Quickly she typed in the society’s full name and asked for information on it. Founded a dozen years ago. Established its own small-press publishing house a few years back. Followed the teachings of…there he was again…Thomas Wolfe. Believed that terror would choke the global economy if left unchecked. Argued that terrorism was the greatest threat to the future of mankind since the beginning of history. Okay then. So this was a conservative group. Probably in favor of use of force against terrorism, given their strong opinions about it. Then why in the world would they propagate terror of their own and try to kill Gabe Monihan? It didn’t make any sense. She was missing something.

She stared at her computer screen, seeing nothing but a blur before her eyes. Now what was she supposed to do? She forced her numb brain back into gear.

Four of the names on her list worked at the CIA. Maybe that was the center of this group’s operations. It was worth a try.

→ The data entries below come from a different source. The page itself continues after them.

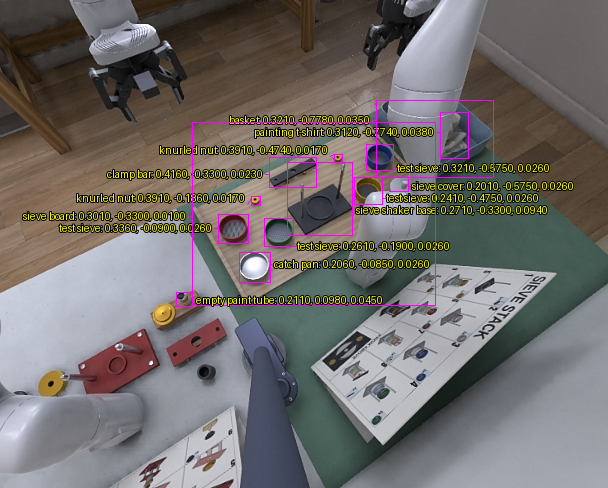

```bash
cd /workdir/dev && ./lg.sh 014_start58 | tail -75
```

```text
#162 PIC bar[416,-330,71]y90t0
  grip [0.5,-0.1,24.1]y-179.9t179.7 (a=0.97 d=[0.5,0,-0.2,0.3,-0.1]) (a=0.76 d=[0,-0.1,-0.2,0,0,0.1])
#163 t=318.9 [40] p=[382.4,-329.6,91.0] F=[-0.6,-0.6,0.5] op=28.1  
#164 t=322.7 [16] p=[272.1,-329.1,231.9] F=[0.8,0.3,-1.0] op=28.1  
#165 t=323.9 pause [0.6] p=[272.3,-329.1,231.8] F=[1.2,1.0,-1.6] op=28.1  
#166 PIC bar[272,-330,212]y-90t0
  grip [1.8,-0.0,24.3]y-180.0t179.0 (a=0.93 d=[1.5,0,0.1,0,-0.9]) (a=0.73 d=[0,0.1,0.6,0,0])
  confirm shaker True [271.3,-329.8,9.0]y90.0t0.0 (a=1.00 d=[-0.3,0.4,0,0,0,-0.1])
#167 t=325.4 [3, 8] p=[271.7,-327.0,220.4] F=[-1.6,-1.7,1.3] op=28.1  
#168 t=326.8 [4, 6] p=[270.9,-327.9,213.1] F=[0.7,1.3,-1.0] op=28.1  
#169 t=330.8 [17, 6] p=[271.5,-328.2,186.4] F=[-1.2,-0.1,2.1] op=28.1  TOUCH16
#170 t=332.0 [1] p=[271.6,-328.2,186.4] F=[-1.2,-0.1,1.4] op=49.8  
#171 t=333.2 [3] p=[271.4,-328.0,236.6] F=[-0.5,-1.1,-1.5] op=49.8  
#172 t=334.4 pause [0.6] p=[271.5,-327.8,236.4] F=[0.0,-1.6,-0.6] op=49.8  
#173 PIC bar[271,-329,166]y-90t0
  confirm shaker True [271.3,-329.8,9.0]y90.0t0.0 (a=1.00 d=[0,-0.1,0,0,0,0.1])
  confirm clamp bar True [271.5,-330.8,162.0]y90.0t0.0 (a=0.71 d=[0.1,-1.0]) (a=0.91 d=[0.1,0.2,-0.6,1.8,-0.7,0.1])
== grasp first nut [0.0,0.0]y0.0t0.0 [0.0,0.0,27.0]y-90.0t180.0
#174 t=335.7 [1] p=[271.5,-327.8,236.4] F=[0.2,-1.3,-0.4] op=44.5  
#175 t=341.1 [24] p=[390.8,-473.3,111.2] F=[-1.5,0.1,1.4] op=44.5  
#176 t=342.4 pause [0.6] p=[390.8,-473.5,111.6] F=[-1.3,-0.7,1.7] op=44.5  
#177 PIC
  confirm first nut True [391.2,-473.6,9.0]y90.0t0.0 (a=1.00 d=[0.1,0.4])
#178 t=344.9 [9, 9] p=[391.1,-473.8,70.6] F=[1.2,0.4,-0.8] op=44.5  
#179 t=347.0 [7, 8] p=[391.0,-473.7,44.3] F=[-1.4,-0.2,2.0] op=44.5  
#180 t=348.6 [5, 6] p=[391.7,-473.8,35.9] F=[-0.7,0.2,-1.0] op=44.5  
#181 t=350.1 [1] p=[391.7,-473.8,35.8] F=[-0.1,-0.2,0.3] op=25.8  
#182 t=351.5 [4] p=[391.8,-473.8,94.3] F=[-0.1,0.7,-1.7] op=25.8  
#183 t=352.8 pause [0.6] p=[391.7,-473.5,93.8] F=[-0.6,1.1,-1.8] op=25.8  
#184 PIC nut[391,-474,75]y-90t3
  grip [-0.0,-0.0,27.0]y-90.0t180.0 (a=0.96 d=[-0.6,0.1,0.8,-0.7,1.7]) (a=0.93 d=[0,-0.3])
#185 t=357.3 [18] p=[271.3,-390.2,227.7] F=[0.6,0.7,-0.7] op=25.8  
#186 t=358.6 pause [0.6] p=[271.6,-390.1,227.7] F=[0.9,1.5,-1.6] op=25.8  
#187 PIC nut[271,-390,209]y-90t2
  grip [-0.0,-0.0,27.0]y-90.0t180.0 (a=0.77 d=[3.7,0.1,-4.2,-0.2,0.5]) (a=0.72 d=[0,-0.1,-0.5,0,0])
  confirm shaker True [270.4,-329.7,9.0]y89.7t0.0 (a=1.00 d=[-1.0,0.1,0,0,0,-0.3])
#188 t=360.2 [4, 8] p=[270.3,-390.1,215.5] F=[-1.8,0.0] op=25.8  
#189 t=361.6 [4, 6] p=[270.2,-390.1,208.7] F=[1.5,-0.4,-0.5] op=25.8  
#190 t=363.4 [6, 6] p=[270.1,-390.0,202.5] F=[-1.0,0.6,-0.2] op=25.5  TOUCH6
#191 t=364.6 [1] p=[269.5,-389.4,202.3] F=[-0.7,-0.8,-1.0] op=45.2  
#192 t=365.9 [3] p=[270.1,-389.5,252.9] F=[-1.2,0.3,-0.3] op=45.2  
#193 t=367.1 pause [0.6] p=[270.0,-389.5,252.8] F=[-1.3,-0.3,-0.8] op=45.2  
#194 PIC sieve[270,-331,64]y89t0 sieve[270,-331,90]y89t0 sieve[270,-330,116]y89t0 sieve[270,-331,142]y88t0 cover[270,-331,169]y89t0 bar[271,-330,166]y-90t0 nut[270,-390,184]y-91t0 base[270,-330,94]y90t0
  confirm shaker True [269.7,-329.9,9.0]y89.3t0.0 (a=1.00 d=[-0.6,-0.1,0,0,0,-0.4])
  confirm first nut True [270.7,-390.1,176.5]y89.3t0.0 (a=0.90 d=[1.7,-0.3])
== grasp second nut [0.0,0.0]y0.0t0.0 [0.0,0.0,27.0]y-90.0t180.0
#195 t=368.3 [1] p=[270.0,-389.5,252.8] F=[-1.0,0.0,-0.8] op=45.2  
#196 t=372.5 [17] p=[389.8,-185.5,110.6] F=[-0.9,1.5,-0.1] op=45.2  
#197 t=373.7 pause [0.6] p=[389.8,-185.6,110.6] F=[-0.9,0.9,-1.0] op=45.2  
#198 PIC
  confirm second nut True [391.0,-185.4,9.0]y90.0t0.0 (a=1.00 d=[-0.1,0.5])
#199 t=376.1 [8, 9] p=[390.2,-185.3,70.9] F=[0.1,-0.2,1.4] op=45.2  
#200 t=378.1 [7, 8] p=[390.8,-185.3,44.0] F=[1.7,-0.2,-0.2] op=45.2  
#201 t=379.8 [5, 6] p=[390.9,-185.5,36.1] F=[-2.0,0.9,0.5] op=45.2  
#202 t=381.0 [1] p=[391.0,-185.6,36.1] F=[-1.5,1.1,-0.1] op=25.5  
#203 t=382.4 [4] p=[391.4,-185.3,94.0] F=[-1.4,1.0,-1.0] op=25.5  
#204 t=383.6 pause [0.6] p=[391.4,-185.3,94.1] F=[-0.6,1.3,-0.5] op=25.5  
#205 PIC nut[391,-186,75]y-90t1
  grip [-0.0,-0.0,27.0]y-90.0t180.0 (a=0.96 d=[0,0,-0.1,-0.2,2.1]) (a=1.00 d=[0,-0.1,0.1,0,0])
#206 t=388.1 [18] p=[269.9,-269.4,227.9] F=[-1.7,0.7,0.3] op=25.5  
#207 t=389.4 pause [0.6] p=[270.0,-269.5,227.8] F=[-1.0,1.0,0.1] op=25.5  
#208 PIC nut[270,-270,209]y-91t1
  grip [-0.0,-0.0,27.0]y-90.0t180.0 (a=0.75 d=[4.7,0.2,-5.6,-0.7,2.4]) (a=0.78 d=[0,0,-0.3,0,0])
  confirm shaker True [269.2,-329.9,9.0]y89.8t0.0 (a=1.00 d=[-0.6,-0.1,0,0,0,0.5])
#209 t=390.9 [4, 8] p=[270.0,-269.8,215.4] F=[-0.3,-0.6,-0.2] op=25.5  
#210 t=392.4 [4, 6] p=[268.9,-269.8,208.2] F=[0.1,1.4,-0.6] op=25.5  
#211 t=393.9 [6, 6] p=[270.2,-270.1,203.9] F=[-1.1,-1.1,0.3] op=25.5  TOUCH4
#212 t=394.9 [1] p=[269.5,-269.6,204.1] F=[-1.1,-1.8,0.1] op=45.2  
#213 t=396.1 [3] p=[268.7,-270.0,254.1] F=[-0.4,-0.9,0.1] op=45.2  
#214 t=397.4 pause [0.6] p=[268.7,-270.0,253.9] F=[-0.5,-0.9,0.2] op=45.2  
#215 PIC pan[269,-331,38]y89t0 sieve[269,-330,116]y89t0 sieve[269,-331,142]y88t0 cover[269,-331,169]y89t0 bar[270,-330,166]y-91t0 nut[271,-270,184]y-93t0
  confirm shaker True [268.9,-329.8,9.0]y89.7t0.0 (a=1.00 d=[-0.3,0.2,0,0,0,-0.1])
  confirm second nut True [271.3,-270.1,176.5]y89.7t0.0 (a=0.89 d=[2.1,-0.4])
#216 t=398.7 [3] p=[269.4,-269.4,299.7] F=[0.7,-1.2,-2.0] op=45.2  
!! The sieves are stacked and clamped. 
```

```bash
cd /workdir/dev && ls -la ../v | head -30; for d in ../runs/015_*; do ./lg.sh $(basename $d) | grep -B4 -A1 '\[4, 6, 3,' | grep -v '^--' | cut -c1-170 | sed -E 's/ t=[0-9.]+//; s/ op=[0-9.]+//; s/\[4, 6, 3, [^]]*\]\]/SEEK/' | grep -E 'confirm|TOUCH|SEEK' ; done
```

She picked up the phone on the desk beside her computer and called Delphi one more time.

Yet again, her employer picked up the phone immediately and asked without preamble, “What have you got?”

“I’ve got a list of names. I tracked down everyone who passed down warnings about me to the various underlings who harassed me today, and I ran those names through part of the Oracle program that’s still working.